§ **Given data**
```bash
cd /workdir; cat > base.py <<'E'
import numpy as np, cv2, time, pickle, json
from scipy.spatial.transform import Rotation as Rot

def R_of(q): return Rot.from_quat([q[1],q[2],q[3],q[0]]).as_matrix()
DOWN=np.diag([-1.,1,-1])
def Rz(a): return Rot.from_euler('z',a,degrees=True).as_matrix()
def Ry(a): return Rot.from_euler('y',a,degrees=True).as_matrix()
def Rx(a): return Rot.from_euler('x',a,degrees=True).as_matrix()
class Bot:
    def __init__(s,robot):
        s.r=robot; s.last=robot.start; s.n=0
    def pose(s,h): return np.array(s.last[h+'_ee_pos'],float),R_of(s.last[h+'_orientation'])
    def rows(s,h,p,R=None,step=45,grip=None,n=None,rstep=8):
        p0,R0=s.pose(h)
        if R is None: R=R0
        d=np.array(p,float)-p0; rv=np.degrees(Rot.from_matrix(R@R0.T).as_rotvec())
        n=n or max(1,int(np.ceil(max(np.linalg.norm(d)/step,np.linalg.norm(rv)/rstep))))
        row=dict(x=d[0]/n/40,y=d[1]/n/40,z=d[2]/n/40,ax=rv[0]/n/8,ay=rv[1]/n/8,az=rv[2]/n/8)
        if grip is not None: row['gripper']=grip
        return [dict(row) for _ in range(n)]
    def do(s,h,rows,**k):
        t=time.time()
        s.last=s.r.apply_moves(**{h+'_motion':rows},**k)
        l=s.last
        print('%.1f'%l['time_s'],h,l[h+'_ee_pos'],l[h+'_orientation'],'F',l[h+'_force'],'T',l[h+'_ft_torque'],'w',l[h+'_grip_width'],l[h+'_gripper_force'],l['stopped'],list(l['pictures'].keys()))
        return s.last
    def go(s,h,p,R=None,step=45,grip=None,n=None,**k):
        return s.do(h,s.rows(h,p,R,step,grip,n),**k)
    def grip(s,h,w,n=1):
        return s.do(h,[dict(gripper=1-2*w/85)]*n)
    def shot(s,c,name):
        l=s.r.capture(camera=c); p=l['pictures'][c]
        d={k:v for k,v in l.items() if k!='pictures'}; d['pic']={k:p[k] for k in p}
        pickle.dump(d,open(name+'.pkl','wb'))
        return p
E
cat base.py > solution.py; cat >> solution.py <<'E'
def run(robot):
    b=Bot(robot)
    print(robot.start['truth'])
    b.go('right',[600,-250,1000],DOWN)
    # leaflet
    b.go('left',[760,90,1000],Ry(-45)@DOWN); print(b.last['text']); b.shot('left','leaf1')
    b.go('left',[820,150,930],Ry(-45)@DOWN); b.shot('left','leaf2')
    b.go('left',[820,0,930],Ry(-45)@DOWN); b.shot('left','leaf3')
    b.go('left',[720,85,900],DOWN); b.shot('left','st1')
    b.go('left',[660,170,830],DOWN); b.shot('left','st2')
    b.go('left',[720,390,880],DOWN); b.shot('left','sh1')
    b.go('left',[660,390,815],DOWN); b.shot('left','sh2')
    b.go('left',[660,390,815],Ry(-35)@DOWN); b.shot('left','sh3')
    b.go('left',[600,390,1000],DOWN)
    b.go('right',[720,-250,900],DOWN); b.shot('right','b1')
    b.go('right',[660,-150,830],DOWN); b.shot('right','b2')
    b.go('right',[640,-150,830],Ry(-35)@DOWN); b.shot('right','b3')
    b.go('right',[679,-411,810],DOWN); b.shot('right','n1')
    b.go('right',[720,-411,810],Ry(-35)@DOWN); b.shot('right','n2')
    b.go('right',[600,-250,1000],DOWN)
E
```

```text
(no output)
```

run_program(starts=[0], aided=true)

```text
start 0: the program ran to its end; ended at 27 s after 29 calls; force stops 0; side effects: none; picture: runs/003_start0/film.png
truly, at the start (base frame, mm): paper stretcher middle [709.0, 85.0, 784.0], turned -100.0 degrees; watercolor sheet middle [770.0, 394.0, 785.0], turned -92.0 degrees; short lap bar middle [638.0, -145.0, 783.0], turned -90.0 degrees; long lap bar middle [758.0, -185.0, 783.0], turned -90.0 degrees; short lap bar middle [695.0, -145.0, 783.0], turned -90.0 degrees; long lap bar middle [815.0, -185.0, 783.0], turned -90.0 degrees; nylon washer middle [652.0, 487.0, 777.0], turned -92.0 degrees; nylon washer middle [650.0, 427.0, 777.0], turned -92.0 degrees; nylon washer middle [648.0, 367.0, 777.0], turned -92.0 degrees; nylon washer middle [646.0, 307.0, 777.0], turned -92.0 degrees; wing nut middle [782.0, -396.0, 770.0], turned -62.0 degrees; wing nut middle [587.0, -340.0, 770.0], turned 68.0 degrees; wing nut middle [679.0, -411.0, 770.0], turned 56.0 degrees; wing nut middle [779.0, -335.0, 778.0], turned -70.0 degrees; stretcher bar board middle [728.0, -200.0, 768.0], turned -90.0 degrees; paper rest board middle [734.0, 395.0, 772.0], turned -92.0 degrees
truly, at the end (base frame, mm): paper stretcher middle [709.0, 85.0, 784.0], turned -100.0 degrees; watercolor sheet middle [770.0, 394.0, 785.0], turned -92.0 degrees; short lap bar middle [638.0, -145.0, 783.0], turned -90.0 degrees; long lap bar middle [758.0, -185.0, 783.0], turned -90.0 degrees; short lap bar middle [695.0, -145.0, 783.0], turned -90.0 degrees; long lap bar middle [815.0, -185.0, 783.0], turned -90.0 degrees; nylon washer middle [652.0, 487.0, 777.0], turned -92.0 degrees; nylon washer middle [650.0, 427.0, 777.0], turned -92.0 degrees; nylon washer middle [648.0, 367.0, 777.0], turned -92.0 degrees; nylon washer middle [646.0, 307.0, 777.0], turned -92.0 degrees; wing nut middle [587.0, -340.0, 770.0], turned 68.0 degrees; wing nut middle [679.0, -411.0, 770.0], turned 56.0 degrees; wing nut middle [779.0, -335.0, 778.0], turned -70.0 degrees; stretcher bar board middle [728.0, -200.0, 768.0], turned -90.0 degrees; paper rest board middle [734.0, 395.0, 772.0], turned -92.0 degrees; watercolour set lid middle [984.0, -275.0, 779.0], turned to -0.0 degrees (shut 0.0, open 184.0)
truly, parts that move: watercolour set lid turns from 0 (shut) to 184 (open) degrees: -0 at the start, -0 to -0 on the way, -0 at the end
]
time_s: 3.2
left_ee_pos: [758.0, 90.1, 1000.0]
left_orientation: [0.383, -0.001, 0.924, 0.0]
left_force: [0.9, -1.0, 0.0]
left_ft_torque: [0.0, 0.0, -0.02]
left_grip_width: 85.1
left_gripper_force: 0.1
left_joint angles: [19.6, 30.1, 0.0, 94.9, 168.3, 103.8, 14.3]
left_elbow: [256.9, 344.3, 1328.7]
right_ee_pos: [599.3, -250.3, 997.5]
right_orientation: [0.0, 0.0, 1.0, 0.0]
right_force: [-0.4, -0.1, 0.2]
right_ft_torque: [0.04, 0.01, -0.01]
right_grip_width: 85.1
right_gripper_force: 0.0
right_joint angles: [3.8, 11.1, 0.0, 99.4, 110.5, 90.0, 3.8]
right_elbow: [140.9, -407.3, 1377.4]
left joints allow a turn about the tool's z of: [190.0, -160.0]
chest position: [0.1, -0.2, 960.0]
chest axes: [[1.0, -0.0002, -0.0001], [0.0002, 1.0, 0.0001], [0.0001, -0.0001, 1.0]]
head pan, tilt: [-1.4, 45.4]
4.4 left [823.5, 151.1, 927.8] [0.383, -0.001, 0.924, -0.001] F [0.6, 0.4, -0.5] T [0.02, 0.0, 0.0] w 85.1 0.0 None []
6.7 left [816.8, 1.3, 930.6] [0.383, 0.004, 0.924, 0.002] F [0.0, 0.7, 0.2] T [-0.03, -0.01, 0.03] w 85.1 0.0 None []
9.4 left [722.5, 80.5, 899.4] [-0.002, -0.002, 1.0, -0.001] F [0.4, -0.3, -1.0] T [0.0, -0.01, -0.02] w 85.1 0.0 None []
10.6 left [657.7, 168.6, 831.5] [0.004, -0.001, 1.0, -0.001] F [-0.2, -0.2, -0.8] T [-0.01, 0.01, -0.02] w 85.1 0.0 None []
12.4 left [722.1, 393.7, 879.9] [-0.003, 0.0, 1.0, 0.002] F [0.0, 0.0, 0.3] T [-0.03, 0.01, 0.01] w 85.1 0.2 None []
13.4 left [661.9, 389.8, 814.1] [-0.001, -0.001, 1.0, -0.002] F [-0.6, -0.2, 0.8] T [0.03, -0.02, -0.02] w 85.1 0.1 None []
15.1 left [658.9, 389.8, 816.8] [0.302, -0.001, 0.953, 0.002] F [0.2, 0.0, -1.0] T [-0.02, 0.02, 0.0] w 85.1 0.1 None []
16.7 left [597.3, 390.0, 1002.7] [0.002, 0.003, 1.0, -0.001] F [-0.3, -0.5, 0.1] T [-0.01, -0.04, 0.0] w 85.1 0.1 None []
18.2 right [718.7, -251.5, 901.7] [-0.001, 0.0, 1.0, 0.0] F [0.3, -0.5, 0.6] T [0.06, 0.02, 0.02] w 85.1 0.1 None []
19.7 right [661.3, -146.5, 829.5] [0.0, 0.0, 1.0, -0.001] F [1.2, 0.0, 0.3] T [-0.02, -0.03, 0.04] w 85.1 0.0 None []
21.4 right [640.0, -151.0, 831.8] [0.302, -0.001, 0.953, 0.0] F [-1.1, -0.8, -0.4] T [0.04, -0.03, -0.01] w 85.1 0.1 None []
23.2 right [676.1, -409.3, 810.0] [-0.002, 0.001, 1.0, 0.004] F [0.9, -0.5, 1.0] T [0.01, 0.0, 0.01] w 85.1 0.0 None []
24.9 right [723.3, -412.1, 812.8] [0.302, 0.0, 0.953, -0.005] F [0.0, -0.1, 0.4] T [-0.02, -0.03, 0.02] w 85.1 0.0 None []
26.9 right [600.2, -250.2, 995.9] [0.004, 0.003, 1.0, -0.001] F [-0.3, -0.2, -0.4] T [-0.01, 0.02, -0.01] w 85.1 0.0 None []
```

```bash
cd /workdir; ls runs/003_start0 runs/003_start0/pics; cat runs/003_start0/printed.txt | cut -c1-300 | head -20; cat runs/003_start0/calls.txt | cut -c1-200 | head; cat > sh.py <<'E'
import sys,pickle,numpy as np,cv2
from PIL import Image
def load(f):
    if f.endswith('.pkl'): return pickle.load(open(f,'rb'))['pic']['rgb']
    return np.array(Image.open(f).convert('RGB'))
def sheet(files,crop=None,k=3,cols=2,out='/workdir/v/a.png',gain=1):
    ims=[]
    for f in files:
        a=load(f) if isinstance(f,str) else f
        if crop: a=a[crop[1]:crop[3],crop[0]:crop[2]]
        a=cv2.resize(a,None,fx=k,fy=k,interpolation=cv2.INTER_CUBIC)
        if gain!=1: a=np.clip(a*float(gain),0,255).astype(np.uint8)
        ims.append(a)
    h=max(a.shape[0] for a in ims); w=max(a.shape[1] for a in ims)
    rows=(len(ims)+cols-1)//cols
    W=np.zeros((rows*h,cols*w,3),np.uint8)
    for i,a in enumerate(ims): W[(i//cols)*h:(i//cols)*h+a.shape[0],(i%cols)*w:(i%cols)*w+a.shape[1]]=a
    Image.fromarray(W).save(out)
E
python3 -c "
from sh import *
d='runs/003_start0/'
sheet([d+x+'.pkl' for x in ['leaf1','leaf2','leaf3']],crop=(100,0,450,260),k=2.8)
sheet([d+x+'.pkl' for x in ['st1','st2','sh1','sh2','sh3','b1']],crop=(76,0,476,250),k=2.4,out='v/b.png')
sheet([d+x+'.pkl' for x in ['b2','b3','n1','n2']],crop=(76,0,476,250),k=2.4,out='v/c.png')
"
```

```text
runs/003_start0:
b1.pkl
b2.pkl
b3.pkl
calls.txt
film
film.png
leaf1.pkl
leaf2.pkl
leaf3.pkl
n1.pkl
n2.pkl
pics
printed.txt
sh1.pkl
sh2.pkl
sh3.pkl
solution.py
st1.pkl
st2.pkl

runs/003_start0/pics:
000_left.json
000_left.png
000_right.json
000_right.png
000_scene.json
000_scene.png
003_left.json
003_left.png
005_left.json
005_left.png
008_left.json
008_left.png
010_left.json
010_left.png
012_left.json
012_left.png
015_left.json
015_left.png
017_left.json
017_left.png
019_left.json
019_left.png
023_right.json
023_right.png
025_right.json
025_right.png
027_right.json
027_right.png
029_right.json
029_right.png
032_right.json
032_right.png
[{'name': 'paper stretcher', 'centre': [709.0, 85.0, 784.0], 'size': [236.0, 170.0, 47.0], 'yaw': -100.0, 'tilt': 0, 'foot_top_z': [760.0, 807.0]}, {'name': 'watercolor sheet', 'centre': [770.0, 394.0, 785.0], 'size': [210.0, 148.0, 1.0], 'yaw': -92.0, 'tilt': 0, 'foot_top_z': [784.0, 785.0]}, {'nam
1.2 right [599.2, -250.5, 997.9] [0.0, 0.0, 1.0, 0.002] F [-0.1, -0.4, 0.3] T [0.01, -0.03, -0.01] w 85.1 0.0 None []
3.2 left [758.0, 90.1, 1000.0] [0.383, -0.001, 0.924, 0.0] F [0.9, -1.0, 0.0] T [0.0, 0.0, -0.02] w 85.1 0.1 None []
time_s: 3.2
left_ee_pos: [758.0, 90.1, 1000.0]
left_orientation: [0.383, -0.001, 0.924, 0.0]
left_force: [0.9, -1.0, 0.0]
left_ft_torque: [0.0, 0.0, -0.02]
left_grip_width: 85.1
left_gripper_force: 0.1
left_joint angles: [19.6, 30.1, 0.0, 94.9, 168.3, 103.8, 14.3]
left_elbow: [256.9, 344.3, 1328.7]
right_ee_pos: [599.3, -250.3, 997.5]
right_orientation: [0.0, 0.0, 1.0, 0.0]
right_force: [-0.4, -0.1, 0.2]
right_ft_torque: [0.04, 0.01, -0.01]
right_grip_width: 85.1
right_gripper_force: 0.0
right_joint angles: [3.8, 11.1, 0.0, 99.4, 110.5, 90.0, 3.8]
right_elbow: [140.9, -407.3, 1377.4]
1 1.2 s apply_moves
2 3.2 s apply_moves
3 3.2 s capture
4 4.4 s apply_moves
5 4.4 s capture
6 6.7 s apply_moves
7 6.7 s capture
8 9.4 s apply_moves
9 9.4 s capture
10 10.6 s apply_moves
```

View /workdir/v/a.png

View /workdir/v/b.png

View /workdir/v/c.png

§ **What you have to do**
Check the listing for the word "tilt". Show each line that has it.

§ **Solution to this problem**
head pan, tilt: [-1.4, 45.4]
[{'name': 'paper stretcher', 'centre': [709.0, 85.0, 784.0], 'size': [236.0, 170.0, 47.0], 'yaw': -100.0, 'tilt': 0, 'foot_top_z': [760.0, 807.0]}, {'name': 'watercolor sheet', 'centre': [770.0, 394.0, 785.0], 'size': [210.0, 148.0, 1.0], 'yaw': -92.0, 'tilt': 0, 'foot_top_z': [784.0, 785.0]}, {'nam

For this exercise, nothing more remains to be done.